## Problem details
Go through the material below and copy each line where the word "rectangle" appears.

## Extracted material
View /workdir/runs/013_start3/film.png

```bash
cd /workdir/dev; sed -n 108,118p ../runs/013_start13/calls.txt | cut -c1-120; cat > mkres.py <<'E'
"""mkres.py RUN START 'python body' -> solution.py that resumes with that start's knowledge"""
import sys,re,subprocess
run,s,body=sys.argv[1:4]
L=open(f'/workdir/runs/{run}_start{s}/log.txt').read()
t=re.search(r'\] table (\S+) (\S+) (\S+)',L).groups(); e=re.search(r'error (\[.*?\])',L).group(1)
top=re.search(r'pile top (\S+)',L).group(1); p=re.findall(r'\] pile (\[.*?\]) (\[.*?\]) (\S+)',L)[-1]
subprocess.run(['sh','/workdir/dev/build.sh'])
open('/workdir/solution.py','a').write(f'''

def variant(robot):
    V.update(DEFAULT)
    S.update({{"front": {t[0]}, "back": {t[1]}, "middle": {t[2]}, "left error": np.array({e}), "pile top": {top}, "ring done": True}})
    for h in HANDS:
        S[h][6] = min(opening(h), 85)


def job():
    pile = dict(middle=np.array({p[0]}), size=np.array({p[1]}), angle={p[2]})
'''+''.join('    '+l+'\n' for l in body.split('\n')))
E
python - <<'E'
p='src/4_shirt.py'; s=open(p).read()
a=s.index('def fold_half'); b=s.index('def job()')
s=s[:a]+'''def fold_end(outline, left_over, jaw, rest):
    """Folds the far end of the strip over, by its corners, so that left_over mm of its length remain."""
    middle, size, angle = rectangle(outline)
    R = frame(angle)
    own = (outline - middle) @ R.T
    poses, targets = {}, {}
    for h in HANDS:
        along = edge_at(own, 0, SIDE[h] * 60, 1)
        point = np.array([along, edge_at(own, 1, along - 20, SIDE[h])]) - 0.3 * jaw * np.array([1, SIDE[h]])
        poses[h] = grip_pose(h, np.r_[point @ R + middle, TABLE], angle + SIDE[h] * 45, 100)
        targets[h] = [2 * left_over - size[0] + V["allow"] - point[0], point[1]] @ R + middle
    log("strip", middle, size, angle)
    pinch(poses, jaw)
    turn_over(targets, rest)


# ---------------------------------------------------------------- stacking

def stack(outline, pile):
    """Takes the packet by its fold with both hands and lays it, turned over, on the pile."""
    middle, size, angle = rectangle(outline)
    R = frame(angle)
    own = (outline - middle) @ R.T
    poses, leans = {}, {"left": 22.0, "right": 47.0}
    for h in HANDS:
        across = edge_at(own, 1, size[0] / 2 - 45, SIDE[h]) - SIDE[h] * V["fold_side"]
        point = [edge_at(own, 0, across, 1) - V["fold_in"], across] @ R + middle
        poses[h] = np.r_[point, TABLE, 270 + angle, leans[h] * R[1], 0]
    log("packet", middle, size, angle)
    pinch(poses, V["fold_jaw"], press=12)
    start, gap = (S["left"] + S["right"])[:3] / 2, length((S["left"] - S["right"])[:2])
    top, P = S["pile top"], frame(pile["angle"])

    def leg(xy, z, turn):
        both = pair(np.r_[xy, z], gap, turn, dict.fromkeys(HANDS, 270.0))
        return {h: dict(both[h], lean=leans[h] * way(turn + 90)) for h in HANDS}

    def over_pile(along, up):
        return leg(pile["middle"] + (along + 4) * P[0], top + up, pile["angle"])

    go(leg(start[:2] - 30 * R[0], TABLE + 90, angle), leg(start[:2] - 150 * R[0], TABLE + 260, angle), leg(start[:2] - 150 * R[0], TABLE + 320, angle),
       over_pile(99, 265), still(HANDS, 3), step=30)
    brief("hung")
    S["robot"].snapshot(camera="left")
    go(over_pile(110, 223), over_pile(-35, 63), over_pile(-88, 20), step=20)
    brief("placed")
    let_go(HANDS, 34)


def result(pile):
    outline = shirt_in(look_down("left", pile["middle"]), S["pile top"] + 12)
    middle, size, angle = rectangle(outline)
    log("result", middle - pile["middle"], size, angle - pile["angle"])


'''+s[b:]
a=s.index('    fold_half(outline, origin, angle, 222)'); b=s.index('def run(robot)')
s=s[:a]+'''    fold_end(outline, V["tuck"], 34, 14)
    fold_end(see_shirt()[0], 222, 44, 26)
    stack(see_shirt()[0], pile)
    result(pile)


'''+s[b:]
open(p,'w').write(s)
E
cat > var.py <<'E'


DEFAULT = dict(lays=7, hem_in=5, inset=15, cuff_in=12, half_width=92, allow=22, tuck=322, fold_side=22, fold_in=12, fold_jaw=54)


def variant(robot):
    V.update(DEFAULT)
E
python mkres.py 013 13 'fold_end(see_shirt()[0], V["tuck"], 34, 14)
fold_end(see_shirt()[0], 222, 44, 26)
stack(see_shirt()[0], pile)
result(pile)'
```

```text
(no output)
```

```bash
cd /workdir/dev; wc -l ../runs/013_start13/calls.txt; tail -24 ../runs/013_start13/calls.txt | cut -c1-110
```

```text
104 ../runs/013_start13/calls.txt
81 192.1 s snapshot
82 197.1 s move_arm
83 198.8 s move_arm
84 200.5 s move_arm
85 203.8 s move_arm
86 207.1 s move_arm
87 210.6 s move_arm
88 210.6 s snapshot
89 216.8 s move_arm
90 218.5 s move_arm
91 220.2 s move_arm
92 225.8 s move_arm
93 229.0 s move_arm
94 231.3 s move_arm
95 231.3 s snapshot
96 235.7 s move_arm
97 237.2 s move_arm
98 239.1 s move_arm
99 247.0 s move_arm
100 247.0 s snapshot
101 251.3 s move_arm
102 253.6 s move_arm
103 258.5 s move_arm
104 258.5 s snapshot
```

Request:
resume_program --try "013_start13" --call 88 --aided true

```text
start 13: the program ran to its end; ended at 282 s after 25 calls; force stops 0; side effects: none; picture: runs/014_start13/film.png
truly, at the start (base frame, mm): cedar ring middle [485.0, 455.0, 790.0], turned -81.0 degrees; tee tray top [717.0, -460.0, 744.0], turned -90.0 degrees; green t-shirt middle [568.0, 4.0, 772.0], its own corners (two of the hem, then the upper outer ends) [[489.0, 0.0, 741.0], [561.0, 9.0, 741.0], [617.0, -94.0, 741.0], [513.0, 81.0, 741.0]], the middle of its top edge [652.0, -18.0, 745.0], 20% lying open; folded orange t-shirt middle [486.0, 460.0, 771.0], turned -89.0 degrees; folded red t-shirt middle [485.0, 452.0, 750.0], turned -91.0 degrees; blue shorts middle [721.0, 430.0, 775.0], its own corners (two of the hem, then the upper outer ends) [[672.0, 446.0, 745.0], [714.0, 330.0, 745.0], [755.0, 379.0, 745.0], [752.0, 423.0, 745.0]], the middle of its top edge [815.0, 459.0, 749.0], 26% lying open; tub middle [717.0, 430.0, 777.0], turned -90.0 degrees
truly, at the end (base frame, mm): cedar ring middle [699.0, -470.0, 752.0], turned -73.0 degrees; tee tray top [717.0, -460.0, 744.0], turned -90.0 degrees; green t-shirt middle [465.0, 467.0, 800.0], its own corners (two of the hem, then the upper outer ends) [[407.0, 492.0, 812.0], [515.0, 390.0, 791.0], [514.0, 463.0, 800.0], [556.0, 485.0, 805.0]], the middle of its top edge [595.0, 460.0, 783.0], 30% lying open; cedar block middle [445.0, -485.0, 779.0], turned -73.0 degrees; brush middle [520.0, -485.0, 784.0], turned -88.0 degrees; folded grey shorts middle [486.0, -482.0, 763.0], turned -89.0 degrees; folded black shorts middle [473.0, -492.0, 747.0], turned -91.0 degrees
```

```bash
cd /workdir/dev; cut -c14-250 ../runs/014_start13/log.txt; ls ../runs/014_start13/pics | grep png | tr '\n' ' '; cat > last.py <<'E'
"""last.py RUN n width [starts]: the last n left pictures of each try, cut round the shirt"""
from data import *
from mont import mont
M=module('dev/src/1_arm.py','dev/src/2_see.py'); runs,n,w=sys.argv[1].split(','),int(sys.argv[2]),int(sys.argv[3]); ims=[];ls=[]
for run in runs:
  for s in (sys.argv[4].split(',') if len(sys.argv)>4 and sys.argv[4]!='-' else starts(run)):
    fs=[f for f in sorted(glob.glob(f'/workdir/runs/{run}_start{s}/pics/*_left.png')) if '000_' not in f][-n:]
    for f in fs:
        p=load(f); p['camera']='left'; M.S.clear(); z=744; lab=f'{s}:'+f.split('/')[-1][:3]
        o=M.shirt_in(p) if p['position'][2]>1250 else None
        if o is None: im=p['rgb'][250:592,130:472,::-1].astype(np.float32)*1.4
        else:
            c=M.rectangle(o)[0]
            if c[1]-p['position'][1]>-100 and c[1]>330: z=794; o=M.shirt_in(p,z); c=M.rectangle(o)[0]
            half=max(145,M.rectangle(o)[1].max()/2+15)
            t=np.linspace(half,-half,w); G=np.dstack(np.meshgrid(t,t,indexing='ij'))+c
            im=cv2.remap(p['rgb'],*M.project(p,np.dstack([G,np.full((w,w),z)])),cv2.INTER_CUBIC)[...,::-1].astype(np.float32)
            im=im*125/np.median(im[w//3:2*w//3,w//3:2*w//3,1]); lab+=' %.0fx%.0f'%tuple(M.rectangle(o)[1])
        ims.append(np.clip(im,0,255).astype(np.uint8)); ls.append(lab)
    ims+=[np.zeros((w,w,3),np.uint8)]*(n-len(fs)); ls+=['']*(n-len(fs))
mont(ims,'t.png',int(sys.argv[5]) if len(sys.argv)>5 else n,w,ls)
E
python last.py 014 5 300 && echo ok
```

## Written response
    middle, size, angle = rectangle(outline)
    middle, size, angle = rectangle(outline)
    middle, size, angle = rectangle(outline)
            c=M.rectangle(o)[0]
            if c[1]-p['position'][1]>-100 and c[1]>330: z=794; o=M.shirt_in(p,z); c=M.rectangle(o)[0]
            half=max(145,M.rectangle(o)[1].max()/2+15)
            im=im*125/np.median(im[w//3:2*w//3,w//3:2*w//3,1]); lab+=' %.0fx%.0f'%tuple(M.rectangle(o)[1])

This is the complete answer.